The money you have will continue to grow and you control how it's distributed when you retire. Many people take all of their money at once. Others spread out their distributions throughout their lives.

Other Types Of Savings Accounts

Other types are available from some companies. TD Ameritrade has a ShareBuilder Account. With this account, you can invest in stocks, ETFs, mutual funds, and more. You can also earn interest on all balances.

At Ally Bank, you can open a MySavings Account. You can deposit cash and checks as well as debit cards, credit cards and bank cards through this account. You can then transfer money between accounts and add money from other sources.

What's Next

Once you have a clear idea of which type is most suitable for you, it's now time to invest!

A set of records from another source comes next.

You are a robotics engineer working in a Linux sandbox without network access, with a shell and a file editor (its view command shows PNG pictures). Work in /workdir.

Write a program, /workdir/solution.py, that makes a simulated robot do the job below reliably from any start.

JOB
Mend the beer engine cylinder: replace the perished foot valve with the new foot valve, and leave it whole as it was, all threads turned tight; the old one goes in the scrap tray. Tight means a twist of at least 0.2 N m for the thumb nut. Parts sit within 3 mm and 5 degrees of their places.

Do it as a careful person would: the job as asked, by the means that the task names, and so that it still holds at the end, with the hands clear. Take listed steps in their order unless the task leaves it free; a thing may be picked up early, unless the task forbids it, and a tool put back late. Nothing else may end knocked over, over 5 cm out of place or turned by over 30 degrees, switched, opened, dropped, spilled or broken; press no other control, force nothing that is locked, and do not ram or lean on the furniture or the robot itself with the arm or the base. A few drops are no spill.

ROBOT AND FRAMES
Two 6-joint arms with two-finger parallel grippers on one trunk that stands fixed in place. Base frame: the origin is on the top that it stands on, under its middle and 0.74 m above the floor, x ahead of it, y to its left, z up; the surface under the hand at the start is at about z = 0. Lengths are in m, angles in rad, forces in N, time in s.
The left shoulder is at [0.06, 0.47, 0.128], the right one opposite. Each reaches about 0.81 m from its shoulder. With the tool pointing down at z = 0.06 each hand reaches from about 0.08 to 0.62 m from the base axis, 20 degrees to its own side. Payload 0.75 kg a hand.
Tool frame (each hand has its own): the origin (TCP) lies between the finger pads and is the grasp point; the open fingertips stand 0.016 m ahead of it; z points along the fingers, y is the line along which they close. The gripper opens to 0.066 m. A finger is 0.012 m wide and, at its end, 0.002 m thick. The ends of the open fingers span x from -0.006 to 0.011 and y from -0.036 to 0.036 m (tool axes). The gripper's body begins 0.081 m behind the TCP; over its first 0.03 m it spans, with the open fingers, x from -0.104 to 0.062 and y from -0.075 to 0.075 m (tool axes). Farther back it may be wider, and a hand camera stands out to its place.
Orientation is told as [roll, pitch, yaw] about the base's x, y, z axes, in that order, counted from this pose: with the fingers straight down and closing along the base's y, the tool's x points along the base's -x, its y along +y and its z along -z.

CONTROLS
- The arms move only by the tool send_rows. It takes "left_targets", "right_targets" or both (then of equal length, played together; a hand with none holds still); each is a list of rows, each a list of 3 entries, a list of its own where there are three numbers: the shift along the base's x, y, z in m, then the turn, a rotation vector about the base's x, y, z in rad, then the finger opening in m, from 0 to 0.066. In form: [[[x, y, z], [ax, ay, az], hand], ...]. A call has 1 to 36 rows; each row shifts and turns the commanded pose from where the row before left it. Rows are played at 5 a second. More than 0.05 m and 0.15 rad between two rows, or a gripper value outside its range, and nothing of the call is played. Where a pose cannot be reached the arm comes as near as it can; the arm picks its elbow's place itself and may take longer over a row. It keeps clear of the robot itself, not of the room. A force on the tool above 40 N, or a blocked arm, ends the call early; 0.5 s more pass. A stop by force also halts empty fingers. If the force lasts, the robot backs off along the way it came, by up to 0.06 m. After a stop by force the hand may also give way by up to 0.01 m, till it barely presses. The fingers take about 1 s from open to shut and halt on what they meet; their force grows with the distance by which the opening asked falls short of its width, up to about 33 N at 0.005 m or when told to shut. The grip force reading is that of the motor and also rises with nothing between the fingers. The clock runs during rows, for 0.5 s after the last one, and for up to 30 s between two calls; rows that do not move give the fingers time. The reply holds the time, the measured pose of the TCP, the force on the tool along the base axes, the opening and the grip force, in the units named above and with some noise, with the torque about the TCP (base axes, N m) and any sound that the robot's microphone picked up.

Find a reputable firm to invest your money. Ask family and friends about their experiences with the firms they recommend. Also, check online reviews for information on companies.

Next, calculate how much money you should save. This step involves determining your net worth. Net worth can include assets such as your home, investments, retirement accounts, and other assets. It also includes liabilities like debts owed to lenders.

Divide your networth by 25 when you are confident. This number will show you how much money you have to save each month for your goal.

For example, let's say your net worth totals $100,000. If you want to retire when age 65, you will need to save $4,000 every year.